The proposed movement of helix G is consistent with earlier FTIR measurements (21,22), which point at possible light-induced disruption of the hydrogen-bonded network formed by several polar residues from helices B, C, and G in the cytoplasmic half of ASR (16). Furthermore, the presence of a unique Pro-206 in helix G can give this helix an additional flexibility, further enhanced by the disappearance of several important interhelical hydrogen bonds maintained by the homologous superconserved Asp in other microbial rhodopsins. The proposed separation of helix G from B and C, which may occur in the M intermediate upon the transition from the all-trans- to the 13-cis-retinal form, would affect the cytoplasmic side and may change the binding affinity between ASR and its soluble transducer.

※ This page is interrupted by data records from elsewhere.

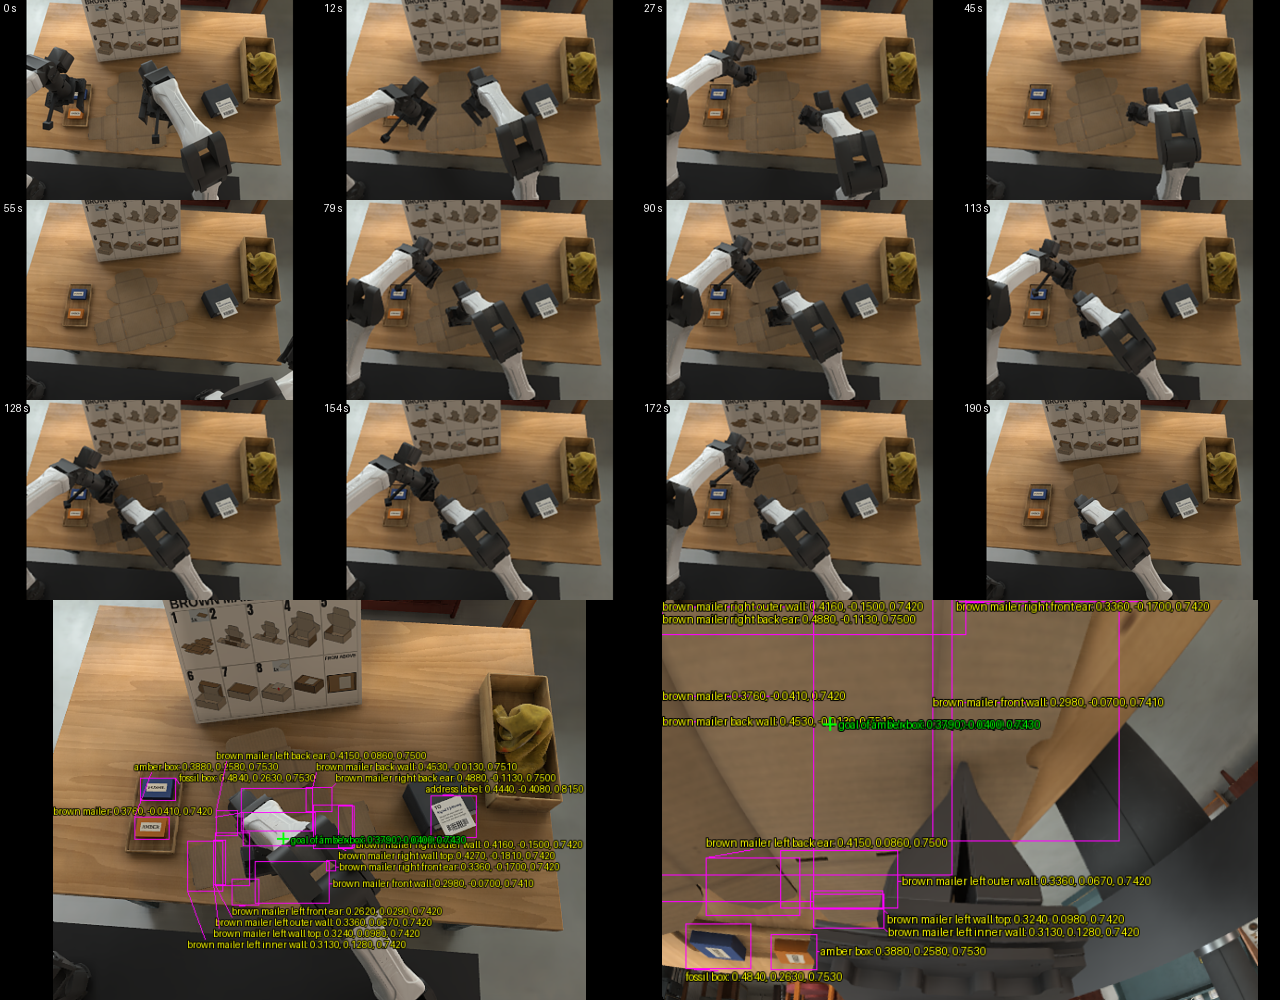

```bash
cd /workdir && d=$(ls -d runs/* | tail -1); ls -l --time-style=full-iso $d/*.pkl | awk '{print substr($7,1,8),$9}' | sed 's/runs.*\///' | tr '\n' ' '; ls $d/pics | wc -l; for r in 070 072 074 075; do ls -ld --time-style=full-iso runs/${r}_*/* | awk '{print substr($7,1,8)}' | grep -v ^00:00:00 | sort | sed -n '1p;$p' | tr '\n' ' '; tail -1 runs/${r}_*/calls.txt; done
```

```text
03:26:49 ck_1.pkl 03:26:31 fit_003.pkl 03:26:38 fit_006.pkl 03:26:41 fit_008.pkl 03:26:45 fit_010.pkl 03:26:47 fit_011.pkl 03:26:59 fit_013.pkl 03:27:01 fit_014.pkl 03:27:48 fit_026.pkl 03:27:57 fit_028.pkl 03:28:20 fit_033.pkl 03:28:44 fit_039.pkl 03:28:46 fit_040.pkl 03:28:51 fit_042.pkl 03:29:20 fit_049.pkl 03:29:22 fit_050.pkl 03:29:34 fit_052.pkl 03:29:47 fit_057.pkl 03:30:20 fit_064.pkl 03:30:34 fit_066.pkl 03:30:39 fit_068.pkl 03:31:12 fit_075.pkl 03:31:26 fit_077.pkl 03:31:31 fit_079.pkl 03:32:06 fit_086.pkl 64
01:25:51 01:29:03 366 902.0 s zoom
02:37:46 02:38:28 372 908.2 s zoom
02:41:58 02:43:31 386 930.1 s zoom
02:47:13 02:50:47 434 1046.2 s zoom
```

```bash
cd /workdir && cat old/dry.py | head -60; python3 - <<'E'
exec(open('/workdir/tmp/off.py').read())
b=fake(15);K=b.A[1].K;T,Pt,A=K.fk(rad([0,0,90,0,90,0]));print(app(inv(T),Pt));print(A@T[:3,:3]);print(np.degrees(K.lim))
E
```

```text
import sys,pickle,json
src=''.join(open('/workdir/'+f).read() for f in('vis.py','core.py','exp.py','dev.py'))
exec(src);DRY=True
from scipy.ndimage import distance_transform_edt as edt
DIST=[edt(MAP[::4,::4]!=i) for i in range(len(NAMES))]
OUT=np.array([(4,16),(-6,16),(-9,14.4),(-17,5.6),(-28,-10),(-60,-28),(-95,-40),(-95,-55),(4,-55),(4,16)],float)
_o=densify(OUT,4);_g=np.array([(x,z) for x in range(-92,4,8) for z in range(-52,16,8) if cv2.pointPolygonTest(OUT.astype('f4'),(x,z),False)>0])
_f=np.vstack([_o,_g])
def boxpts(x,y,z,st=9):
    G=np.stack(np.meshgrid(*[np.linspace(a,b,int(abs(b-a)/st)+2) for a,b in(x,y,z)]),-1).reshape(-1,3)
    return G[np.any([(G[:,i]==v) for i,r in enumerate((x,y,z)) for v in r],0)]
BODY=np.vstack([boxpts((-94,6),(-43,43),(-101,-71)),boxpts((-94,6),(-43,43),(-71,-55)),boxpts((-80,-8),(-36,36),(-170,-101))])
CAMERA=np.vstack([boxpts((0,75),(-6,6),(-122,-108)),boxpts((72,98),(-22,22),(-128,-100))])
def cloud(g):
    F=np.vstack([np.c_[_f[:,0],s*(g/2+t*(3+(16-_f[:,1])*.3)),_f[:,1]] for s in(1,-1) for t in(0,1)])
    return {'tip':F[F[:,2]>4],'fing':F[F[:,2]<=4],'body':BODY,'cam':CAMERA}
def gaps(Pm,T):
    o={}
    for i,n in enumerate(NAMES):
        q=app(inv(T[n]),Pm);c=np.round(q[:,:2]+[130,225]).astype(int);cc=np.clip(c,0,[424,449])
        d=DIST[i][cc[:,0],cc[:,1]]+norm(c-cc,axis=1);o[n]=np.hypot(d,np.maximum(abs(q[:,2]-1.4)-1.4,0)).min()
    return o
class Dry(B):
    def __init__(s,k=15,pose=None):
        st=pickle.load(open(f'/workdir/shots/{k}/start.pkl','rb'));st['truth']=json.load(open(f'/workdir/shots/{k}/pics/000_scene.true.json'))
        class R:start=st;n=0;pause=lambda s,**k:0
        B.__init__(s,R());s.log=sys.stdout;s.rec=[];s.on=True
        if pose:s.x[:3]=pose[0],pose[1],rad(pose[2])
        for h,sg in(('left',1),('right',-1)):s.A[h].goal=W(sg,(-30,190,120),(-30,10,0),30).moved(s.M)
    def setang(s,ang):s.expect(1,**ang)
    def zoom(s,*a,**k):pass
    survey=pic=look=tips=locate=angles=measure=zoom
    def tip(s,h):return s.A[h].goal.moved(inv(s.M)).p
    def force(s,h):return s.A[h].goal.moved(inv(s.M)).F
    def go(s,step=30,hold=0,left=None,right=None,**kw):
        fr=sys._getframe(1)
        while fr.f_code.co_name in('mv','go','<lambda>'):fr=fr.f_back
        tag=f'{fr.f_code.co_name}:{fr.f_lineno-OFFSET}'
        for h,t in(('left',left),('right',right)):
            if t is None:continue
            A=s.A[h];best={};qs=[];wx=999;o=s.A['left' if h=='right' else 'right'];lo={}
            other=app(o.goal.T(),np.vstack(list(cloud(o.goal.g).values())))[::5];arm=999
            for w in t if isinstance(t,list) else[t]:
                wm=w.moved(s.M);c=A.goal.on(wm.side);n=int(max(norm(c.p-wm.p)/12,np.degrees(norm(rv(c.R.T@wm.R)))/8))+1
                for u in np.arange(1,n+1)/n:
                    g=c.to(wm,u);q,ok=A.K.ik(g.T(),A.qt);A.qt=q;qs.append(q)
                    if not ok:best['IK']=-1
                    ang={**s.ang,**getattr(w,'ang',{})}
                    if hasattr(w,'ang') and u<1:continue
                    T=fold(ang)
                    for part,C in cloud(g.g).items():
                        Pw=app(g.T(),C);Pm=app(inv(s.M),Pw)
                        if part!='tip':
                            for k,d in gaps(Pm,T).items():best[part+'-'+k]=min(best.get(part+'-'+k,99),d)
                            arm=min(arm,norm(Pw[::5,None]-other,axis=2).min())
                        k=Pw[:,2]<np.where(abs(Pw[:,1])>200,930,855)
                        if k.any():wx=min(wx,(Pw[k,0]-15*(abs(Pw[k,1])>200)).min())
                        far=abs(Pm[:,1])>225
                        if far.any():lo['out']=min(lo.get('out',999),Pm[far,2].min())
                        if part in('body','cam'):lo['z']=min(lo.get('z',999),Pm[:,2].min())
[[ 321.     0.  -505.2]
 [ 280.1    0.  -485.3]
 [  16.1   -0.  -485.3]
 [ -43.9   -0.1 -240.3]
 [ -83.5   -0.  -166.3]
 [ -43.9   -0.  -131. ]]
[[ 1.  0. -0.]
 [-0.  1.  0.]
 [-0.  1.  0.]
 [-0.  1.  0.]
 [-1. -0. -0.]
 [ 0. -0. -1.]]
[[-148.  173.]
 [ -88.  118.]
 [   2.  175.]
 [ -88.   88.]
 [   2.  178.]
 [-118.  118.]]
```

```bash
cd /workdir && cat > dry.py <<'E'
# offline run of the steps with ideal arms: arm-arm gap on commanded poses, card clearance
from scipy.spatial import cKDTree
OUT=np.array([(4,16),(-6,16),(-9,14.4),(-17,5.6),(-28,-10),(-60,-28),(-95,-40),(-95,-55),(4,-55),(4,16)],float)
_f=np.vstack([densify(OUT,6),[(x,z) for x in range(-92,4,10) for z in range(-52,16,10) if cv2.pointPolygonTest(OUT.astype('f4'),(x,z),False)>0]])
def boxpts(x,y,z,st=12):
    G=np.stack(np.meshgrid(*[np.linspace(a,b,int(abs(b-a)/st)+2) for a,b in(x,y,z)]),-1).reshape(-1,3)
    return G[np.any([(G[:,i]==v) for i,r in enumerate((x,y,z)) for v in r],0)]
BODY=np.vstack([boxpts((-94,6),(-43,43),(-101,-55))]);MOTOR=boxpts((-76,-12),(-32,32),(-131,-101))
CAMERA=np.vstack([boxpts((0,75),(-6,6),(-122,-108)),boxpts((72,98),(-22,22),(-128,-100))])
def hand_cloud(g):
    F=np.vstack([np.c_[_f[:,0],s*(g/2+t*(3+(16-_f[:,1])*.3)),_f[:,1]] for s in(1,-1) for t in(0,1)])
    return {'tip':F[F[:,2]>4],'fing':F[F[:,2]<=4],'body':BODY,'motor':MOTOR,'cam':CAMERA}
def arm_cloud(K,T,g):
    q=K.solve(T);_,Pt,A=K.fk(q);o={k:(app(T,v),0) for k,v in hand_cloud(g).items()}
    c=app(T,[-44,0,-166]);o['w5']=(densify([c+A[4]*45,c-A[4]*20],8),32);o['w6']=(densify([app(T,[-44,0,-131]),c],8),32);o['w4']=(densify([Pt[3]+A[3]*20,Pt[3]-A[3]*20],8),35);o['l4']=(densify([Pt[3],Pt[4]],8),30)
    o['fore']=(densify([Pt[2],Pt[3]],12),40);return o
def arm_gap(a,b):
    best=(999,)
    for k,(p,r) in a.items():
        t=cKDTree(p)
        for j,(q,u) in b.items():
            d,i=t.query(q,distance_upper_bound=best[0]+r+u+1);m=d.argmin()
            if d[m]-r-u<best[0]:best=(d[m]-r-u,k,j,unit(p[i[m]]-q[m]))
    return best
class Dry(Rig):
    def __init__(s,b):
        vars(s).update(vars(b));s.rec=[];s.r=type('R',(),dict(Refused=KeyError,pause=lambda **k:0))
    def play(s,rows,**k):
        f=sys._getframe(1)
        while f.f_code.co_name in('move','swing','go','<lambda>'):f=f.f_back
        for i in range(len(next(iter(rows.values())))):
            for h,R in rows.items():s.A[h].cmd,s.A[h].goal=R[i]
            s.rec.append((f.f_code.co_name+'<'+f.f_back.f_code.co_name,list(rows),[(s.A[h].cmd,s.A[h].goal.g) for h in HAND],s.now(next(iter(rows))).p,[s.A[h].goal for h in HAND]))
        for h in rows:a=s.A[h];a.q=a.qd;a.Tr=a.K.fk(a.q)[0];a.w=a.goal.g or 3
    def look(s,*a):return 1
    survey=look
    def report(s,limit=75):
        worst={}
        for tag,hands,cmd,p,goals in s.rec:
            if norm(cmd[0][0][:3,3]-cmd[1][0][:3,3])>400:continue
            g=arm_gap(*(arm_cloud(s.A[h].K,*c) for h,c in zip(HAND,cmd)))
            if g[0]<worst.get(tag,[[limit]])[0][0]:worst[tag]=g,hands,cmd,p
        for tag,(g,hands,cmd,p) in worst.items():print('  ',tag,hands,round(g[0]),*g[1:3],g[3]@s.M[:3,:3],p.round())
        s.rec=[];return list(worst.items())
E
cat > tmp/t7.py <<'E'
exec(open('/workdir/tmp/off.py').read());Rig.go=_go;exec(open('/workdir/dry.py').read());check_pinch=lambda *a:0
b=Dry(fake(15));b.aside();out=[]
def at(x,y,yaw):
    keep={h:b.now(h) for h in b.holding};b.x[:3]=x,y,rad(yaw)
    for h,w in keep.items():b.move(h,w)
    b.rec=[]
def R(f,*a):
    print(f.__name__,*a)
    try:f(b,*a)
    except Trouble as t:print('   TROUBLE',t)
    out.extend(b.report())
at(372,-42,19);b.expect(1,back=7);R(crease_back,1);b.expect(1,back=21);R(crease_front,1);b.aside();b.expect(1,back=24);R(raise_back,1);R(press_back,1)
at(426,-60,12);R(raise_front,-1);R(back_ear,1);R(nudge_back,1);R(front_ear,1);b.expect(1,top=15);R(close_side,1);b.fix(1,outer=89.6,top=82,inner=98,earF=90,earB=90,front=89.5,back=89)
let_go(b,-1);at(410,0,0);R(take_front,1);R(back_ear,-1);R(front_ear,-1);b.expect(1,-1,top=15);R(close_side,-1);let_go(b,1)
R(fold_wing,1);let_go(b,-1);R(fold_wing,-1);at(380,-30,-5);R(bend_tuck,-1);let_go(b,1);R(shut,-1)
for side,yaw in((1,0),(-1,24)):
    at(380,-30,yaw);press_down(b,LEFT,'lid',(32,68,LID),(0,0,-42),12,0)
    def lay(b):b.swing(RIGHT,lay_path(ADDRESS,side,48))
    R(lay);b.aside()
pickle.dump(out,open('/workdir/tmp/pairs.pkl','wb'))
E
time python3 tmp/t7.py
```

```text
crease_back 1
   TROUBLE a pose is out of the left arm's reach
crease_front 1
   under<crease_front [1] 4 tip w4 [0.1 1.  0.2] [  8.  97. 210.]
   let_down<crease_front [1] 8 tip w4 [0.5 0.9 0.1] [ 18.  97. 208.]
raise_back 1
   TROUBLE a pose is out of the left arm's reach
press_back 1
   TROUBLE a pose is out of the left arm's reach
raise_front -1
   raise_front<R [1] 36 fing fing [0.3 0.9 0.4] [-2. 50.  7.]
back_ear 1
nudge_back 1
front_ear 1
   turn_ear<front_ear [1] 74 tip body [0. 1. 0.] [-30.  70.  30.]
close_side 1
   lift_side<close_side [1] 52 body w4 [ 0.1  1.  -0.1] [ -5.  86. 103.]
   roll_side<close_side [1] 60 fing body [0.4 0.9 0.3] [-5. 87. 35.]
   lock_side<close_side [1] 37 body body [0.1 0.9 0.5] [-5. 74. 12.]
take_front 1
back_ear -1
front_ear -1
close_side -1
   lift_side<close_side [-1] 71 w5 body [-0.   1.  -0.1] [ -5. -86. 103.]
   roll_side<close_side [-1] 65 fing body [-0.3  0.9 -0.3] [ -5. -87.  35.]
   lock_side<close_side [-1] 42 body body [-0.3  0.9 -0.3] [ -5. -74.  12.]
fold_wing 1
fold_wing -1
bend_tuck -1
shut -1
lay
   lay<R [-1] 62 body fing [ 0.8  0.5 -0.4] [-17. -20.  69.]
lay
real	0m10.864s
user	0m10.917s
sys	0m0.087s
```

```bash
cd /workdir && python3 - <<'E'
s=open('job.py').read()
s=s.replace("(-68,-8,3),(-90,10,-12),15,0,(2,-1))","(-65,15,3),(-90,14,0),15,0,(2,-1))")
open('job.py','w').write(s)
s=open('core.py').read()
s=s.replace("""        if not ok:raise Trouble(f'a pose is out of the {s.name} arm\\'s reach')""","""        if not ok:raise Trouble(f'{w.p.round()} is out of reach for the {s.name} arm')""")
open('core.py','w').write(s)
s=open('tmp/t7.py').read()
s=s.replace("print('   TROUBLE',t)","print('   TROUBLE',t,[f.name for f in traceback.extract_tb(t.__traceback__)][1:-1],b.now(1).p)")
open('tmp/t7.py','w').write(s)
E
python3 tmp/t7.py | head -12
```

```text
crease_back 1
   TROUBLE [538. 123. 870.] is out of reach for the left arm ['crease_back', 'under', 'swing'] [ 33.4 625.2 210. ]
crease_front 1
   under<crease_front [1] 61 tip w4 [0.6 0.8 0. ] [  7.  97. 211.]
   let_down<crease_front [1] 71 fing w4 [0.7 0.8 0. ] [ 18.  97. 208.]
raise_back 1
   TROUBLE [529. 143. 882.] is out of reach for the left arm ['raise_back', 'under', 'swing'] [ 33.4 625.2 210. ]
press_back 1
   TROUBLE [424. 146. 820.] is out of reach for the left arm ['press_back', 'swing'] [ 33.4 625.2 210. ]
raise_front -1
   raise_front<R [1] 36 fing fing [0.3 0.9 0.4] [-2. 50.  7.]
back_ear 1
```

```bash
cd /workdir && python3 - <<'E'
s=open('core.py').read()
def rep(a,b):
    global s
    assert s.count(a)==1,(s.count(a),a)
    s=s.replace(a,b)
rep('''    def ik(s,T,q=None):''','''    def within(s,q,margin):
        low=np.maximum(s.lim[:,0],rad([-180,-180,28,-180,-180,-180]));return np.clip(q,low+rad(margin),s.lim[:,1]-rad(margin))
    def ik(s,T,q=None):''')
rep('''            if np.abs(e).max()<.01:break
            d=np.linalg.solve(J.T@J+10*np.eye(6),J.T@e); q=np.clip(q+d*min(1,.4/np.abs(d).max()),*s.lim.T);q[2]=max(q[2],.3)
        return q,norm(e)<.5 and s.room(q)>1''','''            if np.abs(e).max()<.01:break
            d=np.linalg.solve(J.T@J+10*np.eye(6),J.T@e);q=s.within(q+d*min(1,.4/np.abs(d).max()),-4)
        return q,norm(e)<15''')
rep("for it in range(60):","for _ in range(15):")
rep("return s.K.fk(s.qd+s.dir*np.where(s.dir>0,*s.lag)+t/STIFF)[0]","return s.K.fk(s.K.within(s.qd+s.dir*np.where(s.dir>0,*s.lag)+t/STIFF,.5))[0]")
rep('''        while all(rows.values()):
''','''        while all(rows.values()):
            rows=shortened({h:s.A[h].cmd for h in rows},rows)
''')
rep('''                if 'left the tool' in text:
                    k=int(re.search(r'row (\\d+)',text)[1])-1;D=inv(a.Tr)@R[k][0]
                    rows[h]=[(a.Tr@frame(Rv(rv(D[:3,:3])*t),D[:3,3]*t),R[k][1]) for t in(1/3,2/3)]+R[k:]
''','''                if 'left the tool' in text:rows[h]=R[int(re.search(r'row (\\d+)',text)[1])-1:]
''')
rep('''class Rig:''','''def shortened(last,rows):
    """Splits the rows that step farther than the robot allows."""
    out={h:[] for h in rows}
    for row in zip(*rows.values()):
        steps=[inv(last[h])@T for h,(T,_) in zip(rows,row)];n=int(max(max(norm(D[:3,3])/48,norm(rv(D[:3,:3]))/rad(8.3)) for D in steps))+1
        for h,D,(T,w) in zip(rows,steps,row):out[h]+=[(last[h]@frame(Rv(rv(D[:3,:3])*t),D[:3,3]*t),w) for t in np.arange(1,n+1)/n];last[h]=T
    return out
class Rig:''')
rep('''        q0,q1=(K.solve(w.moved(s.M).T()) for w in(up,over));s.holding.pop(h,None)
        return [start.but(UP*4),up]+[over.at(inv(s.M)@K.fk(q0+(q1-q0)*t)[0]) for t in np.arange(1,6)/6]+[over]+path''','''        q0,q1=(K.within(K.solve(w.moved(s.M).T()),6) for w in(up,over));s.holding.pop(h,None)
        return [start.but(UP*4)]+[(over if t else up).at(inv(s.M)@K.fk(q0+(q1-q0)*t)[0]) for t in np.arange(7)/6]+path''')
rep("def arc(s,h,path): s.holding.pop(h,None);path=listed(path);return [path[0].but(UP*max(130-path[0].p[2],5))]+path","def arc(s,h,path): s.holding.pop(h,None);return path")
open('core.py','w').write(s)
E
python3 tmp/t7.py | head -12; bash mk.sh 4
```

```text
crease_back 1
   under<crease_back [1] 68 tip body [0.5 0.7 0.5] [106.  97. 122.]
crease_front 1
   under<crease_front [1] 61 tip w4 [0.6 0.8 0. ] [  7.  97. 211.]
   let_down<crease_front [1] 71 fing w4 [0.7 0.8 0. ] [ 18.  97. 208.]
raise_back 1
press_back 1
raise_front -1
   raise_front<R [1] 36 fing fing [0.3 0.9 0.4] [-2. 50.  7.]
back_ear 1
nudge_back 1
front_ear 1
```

In conclusion, we have shown that SSNMR can be used for site-specific detection of H/D exchange in a seven-helix transmembrane protein to reveal and locate conformational changes occurring upon its activation. With SSNMR assignments of many proteins in hand (8–11), our methodology can be easily extended to study their solvent-accessible surfaces, or to indirectly probe invisible or metastable states.